武田薬品工業の実際の業績はそれほど悪くありません。

株価指標を見ても割安と判断される材料が多数あります。

第一三共と比較して株価の単価も安いため購入しやすいという特徴もあります。

資金力に不安のある人にとっては注目に値する銘柄と言って良いのではないでしょうか。 次に大塚ホールディングスです。

ポカリスエットで知られる大塚ホールディングスですが、実際は医療関連事業のほうが売上高に大きな割合を占めます。

そんな大塚ホールディングスの株価もまた第一三共とは異なる動きをしています。

チャートを見てもらえると分かりますが、短期的にはなかなかに株価分析が難しい形状をしています。

これはある程度中長期で見ても同様に先行き不透明です。

したがって、第一三共のように明らかに買いに適しているタイミングとは言えません。

そもそも大塚ホールディングスは、大塚製薬以外にも大塚倉庫や大塚化学などの子会社を持っているため株価分析が難しいところです。

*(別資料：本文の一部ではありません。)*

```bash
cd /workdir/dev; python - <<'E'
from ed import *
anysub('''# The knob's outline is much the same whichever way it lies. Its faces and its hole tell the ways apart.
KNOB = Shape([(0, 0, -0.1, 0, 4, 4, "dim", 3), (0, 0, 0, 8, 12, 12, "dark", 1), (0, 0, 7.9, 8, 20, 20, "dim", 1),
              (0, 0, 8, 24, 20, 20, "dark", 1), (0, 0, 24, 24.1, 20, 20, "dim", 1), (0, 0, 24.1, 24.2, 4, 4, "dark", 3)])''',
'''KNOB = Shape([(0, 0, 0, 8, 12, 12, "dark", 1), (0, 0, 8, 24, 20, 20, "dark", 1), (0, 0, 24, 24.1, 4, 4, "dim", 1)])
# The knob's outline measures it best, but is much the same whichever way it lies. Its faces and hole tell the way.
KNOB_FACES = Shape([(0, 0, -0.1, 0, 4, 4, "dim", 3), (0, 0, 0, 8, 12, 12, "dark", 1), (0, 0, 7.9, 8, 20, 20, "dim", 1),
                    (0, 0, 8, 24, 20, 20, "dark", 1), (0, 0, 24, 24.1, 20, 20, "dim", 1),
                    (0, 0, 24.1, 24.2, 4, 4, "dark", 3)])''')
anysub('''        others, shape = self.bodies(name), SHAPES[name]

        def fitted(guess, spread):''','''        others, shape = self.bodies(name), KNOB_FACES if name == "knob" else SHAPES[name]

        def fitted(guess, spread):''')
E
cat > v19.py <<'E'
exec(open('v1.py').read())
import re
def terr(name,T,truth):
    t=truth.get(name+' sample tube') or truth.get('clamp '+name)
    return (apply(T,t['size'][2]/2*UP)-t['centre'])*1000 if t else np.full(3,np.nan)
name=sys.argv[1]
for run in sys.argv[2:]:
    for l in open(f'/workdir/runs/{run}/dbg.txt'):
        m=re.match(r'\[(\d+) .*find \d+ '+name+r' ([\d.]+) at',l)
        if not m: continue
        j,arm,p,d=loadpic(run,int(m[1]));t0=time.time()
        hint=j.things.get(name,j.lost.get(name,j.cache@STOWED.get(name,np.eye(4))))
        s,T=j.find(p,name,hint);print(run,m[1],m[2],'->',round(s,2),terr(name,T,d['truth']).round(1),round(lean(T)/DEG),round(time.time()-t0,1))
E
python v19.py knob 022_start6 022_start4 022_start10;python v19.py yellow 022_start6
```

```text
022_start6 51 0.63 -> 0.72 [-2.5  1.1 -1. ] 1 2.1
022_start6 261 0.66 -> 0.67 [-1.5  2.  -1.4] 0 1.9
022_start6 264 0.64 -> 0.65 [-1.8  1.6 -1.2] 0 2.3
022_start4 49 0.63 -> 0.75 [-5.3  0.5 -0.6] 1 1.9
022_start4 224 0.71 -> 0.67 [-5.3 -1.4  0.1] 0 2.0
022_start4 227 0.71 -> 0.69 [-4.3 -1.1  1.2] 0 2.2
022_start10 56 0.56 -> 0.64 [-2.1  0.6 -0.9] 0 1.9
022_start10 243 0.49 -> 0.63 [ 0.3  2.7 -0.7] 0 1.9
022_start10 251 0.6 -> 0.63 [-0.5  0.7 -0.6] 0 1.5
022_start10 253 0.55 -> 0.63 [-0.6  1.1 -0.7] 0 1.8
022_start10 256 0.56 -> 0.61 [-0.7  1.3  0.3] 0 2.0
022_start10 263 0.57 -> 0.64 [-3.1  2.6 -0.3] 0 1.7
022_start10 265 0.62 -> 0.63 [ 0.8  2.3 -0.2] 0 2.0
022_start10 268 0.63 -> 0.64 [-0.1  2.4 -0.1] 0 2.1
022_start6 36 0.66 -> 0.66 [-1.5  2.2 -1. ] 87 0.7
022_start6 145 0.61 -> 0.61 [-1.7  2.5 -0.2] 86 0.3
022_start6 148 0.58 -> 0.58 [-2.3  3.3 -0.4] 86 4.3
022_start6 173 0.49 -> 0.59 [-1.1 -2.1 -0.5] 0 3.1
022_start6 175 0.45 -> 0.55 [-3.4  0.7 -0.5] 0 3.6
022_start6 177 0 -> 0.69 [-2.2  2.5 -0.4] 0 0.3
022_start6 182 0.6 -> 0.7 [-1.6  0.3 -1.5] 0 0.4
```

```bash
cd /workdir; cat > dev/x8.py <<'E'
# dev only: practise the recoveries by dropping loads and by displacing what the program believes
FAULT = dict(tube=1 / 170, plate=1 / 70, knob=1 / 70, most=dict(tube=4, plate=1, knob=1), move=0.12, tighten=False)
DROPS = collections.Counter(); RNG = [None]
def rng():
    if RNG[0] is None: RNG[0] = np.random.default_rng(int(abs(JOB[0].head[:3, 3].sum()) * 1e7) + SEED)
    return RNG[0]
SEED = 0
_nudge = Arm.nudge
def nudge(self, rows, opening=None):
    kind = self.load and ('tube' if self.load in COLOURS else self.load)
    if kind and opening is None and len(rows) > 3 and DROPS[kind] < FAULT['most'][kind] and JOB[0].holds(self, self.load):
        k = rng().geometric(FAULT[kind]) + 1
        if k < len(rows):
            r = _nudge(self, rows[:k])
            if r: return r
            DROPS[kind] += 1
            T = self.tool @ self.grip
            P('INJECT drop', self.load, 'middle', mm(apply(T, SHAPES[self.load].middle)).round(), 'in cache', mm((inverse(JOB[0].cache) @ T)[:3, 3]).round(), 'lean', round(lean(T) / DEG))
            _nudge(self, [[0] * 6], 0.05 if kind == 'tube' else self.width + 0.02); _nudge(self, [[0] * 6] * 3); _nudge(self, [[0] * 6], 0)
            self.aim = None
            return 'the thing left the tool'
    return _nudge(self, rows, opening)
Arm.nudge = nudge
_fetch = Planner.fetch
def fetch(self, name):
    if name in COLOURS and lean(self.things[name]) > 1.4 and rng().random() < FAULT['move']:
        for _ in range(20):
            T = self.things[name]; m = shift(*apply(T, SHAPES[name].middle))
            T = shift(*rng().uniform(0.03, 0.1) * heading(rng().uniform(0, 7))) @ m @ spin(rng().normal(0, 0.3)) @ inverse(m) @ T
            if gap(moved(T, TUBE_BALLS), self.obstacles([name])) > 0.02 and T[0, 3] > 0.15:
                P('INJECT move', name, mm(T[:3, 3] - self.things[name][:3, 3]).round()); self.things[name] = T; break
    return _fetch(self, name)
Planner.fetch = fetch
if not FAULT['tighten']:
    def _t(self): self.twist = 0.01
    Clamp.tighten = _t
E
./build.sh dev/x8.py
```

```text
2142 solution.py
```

シンプルに製薬業界に投資したいのであれば、やはり第一三共のような企業を選ぶことをおすすめします。 最後にアステラス製薬です。

波はあるもののアステラス製薬の株価は軟調。

中長期で見ても第一三共のように明らかに上り調子といった傾向は見られません。

ただ、アステラス製薬の株価は比較的分かりやすい波を描きがちです。

うまくタイミングをつかめる人は短期・中期の売買で利益を狙うことも可能でしょう。

総じて、現在の製薬業界では第一三共の一人勝ちといった印象です。

ただし、製薬業界の株価は研究開発の結果に大きく左右される側面がありますので、その点には注意しておきましょう。

第一三共(4568)の株価分析と配当金・株主優待を分かりやすく解説 まとめ

第一三共の株価分析と配当金・株主優待を解説してきました。

株価分析については、分かりやすい業績とチャートの値動きから良い買い場と判断できる材料が多数見られます。

一方で配当金は必ずしも高くはありませんし、第一三共には株主優待もありません。

第一三共の株価は長期的に見れば継続的に高値を更新しつづけています。

第一三共に投資するのであれば長期保有を前提としたほうが良いでしょう。